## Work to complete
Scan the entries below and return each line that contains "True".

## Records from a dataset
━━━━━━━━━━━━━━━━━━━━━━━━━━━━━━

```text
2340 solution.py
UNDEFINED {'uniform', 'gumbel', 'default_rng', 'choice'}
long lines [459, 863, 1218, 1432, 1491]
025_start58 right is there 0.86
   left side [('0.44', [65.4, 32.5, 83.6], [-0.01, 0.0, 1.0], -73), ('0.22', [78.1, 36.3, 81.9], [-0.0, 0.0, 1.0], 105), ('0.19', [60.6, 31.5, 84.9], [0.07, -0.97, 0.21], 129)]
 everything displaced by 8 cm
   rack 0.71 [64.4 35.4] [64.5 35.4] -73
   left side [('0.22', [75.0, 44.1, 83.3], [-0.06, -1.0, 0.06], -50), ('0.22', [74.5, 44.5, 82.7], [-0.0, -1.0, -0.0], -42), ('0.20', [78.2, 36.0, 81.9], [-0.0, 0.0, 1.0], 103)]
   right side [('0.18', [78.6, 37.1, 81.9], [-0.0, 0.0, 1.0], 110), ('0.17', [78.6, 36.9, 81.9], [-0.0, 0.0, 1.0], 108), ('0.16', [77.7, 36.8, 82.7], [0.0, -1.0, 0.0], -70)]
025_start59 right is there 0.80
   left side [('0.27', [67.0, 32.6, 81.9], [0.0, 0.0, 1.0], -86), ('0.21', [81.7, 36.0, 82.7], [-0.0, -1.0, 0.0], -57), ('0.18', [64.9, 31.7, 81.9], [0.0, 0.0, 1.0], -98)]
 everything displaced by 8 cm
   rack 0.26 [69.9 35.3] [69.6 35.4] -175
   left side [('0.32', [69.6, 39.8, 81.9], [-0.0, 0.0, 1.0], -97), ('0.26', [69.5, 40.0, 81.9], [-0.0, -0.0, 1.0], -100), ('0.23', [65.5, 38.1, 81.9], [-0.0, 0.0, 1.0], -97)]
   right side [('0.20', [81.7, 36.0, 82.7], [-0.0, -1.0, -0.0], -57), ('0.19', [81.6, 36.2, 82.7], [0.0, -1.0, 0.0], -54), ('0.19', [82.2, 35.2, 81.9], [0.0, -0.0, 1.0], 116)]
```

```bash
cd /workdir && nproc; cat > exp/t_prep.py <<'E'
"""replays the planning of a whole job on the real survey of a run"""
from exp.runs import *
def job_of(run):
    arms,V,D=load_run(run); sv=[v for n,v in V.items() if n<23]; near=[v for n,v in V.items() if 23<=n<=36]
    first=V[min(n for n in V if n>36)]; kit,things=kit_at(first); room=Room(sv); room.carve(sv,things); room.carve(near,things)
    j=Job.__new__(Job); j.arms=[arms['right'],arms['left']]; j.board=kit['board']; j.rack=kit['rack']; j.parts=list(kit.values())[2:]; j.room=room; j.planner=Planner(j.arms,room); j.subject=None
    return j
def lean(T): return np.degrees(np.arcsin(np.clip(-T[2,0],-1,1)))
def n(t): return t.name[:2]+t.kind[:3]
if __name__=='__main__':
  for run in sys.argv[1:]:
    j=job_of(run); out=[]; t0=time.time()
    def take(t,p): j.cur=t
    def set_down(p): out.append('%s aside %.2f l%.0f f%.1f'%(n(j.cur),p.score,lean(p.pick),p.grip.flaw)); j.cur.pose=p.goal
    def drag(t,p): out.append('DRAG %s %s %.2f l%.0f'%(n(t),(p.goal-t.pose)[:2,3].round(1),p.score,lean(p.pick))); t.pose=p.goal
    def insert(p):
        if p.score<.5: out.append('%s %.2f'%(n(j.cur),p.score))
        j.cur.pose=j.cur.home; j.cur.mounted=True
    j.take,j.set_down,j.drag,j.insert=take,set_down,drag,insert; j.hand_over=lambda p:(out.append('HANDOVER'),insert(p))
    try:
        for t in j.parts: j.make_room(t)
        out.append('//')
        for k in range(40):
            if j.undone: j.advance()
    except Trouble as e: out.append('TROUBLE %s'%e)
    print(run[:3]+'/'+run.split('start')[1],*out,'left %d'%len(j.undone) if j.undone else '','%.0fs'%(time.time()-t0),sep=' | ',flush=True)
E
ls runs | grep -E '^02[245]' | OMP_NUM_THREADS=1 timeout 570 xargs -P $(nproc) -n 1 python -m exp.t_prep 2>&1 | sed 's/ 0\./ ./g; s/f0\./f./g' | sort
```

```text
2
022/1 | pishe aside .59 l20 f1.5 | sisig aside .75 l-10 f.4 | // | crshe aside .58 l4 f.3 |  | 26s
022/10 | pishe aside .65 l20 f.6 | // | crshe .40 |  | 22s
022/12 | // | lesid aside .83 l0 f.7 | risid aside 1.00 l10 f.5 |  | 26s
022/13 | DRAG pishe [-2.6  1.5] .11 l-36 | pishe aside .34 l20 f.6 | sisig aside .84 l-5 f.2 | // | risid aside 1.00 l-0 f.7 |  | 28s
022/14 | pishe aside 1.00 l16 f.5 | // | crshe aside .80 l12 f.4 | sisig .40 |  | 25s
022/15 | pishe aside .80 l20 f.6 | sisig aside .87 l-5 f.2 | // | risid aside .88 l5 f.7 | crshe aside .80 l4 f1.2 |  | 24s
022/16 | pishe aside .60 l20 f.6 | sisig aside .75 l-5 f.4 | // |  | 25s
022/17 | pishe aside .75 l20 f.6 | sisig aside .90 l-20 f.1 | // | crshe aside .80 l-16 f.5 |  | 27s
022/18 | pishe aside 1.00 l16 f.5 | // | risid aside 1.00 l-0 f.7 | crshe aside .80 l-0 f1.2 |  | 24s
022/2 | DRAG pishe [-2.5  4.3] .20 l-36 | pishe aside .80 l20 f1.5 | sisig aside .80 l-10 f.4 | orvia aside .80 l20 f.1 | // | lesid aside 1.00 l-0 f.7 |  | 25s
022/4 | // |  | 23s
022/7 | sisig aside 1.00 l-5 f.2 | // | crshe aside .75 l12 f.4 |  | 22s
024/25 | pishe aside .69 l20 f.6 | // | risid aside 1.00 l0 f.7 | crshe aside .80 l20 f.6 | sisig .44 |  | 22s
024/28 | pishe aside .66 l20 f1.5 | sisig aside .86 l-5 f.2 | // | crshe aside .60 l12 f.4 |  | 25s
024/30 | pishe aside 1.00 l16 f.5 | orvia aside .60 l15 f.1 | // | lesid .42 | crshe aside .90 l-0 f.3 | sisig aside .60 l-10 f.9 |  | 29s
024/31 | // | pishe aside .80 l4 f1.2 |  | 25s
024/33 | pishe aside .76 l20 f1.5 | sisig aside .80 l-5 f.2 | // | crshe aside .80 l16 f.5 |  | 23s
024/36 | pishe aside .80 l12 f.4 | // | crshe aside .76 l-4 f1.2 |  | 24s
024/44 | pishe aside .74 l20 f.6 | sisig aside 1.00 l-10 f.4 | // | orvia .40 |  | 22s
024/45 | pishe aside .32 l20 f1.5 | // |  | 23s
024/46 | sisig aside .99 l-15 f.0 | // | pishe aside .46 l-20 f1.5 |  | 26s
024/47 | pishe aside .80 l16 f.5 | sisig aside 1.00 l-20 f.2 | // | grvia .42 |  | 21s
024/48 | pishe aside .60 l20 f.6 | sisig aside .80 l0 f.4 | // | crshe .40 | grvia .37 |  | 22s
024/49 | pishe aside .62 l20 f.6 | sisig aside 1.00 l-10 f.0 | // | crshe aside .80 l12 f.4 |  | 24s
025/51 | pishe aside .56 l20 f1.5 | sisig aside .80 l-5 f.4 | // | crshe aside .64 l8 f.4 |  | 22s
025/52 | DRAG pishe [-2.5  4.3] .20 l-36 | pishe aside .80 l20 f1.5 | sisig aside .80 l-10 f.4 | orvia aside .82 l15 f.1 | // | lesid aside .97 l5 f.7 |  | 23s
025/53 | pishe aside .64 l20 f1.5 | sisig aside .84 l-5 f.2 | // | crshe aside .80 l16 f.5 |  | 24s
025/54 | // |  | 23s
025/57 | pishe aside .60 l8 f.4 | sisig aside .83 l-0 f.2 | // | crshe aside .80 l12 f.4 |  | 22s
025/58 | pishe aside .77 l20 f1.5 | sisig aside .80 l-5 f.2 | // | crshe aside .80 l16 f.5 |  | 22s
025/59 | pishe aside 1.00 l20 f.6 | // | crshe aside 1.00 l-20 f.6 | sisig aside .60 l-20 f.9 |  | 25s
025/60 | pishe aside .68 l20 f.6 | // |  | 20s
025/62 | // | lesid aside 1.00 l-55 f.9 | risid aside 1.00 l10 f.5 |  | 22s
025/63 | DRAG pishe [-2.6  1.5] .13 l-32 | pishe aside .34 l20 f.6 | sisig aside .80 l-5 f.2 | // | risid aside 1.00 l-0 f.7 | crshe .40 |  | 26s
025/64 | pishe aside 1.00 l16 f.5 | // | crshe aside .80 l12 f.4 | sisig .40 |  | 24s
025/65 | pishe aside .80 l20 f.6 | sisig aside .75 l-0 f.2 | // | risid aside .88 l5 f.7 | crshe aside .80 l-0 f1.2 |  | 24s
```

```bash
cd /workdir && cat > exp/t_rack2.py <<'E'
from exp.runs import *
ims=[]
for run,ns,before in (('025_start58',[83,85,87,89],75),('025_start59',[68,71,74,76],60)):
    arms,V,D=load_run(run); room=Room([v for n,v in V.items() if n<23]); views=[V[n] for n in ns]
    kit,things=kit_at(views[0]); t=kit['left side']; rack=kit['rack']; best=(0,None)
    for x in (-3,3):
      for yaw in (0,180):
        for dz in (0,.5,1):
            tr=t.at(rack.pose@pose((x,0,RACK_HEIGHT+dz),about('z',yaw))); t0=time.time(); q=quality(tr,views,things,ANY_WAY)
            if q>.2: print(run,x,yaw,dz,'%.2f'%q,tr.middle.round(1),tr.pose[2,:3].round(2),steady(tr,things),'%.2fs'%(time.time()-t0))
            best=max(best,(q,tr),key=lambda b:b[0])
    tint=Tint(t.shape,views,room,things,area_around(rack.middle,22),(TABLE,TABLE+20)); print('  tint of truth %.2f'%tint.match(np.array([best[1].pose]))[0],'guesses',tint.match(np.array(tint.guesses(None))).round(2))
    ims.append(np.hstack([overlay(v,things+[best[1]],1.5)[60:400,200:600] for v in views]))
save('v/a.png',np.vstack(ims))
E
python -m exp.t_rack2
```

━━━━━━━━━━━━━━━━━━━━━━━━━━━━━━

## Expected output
        j.cur.pose=j.cur.home; j.cur.mounted=True
    print(run[:3]+'/'+run.split('start')[1],*out,'left %d'%len(j.undone) if j.undone else '','%.0fs'%(time.time()-t0),sep=' | ',flush=True)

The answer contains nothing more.